One limitation of this model is the lack of linguistic context. DigiPal treated characters as distinct entities with no direct relationship between each other, but in practice letters normally appear in a broader linguistic context, namely the text, and this becomes essential in a multigraphic environment. Archetype goes some way towards addressing this, as it allows for including the text on an image, and the text itself can be marked up in XML and then linked in turn to sections of the image (Figure 7 and Figure 8). From this it is relatively trivial to detect the section of text in which a given graph is found, and if the XML markup specifies the language then this would allow one to find (for example) occurrences of a given grapheme or allograph within a specific linguistic context without needing to specify the language of each individual graph.
Figure 7: Screenshot of Archetype used to provide Hebrew transcription and English translation linked to manuscript image, courtesy of Stewart Brookes
Figure 8: Screenshot of Archetype implemented for the Models of Authority project, showing text and image isolated by XML markup (here for
salutatio clauses in medieval charters)
These extensions and changes to the model are not sufficient in themselves to fully address the challenges raised here. For instance, they still assume that different scripts can be reduced to common “atomic” units but it is not clear that this always holds, particularly for scripts that have entirely different genealogies such as Chinese and Sogdian, or when different writing implements and different directionality of script is involved (but see Stirnemann and Oszlowy-Schlanger, 2012). It also assumes that researchers can agree on what these “atoms” might be, and in principle link between them using the Semantic Web or similar. In some cases these units are evident, such as ascenders or descenders in many scripts, or the radical in Chinese and so on, but as Petrucci in particular has pointed out different scholarly viewpoints will necessarily produce different descriptions, and each of these different views is potentially valid and important (2001: 70–1), but it is not evident that they can necessarily be compared. This problem that extends well beyond the present discussion to encompass data interchange in general, though in practice it may be that if different scholars have such different approaches then perhaps uniting them is not meaningful, and an “ecosystem” of alternative viewpoints may be more appropriate.

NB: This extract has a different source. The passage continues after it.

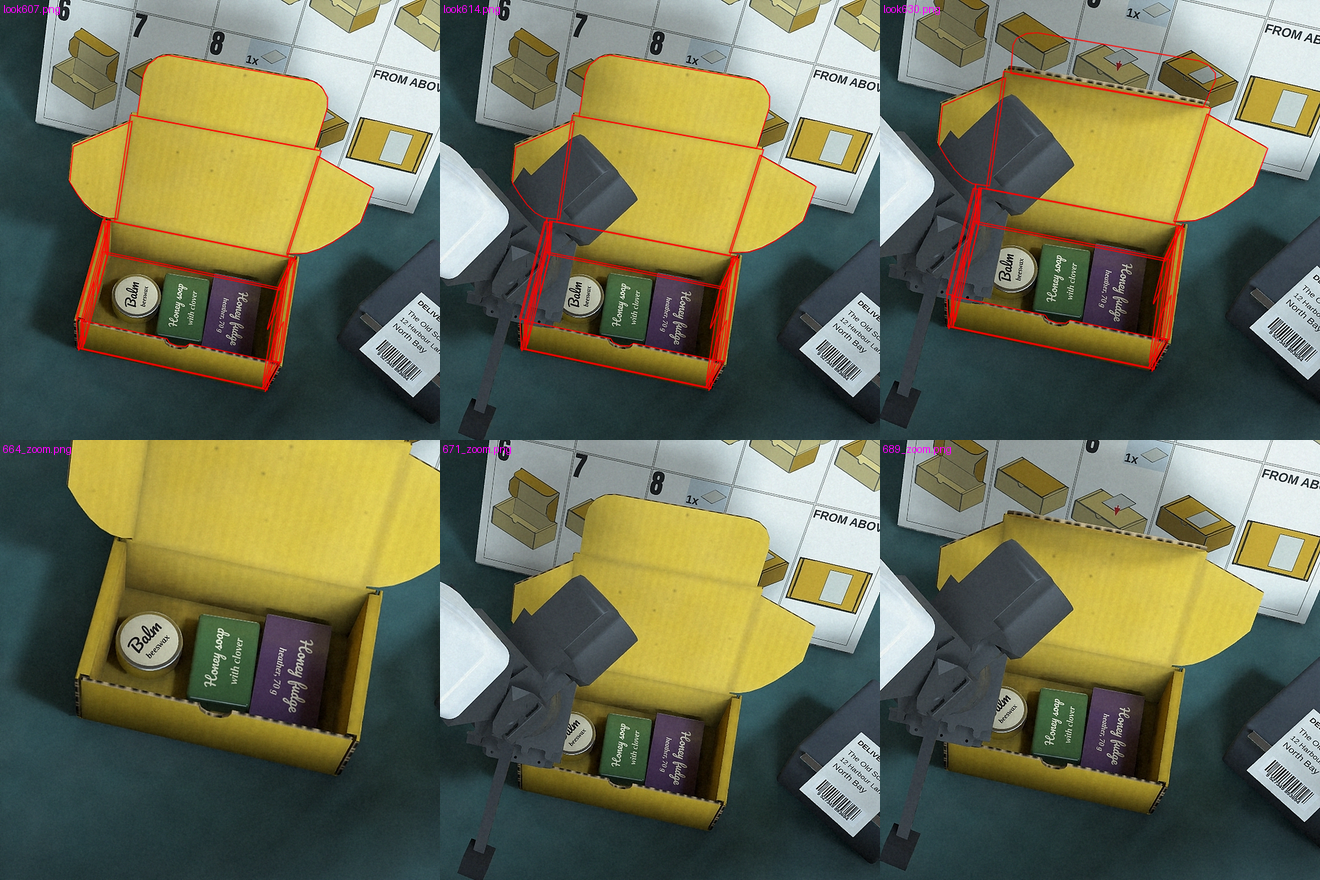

Nevertheless, work to date suggests that the approach described here can provide a useful entry into the problems of multigraphism, particularly when combined with further refinements such as the distinction between components of allographs as envisaged by the scribe “in mind’s eye” and traces of graphs actually executed on the page, as well as the ability to compare “essential elements” like components as well as “elements of style” in DigiPal’s Features (Stokes, 2017 and Parkes, 2008). By building further in this direction, and most likely also adding machine vision and other approaches to searching, it seems likely that good further progress can be made.